Ankara Bilkent Şehir Hastanesi Akciğer Nakli Merkez Sorumlusu ve Göğüs Cerrahisi Kliniği Eğitim Sorumlusu Prof. Dr. Erdal Yekeler ise Armutçu'nun 3-4 yıldır nakil için bekleme listesinde yer aldığını ve 22 Temmuz'da çıkan dönör ile naklin gerçekleştirildiğini kaydetti.
"Tüm vatandaşlarımızı beyin ölümü gerçekleştikten sonra organ bağışına davet ediyoruz"
Tüm organ nakilleri içerisinde en fazla ölüm oranının organ naklinde gerçekleştiğini belirten Yekeler, "Biz, Akciğer naklinde beyin ölümü gerçekleşmiş hastalardan ancak organı alarak nakli gerçekleştirebiliyoruz. Bu da tabii ki akciğer naklini kadavraya bağımlı kılıyor. Dolayısıyla kadavradan yapılan organ nakillerinin canlıdan bağışa kıyasla çok az olduğu ülkemizde akciğer naklinin sayısı, bekleme listemizde olan hastanın eritilmesi yapılan bağışlarla mümkün olmaktadır. Dolayısıyla ülkemizdeki bu anlamda hassas olan tüm vatandaşlarımızı beyin ölümü gerçekleştikten sonra organ bağışına davet ediyoruz" dedi.

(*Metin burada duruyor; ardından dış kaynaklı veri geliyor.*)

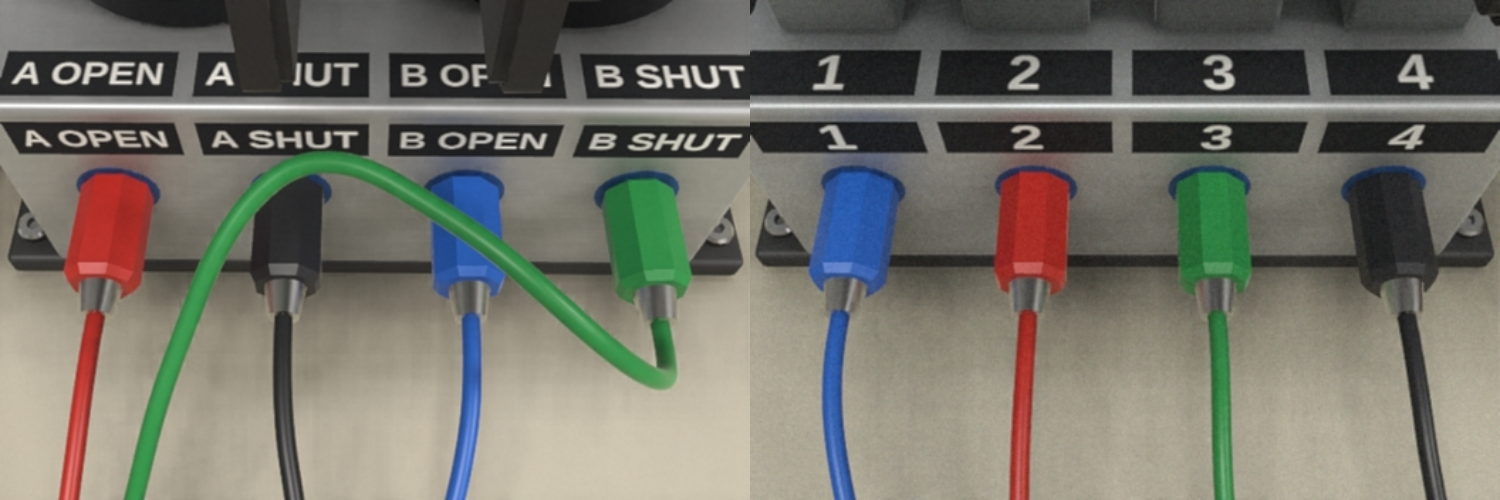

Ankara Bilkent Şehir Hastanesinin Akciğer Nakli Merkezinin ortaya koyduğu başarı ile Türkiye'deki en iyi merkez olduğunu ifade eden Yekeler, Türkiye'den daha önce akciğer nakline başlayan ülkelere göre kıyasla elde edilen bu başarının dünya ortalaması üzerinde olduğunun altını çizdi.
"Akciğer naklindeki süremiz 4 ila 6 saat arasında değişmektedir"
Akciğer naklinde yaşanan en büyük zorluklardan bir tanesinin donörden çıkarılan organın nakledilme süresi olduğuna dikkati çeken Yekeler, "Akciğer naklinde sonuçta iki organ nakli yapıyoruz. Akciğer naklindeki süremiz 4 ila 6 saat arasında değişmektedir. Bu da bizim için bu kadar zahmetli iki organ naklini yaptığımız koşuşturmacanın içerisinde bizi strese sokan en büyük sebep. Dolayısıyla biz kendimizi karaciğer ve böbrek nakli ile kıyas dahi etmiyoruz. Yapılan karaciğer ve böbrek nakillerinin yaklaşık yüzde 85'i canlıdan bağışla organ nakli şeklinde gerçekleşmektedir. Bu planlı bir ameliyat demektir ama akciğer nakli plansız bir ameliyattır. Büyük oranda nakillerimiz gece gerçekleşmekte ve plansız nakil olmakta. Akciğer naklindeki ekipte yer alan yaklaşık 20 arkadaşımız fedakarca bu faaliyetin içerisinde yer almaktadır" diye konuştu.
Armutçu'nun ameliyatının ardından 20 gün geçtiğini ve bu süre ile yoğun bakım sürecinin atlatıldığını belirten Yekeler, ameliyatın ardından ilk günlerde organ reddinin yaşanmaması ve enfeksiyon oluşmaması verilen mücadelenin başarıyla tamamlandığını ifade etti. Ayrıca Prof. Dr. Yekeler, diğer organ bağışlarında çok düşük olan ret oranının akciğer naklinde yüzde 60'ları bulabildiğini de sözlerine ekledi.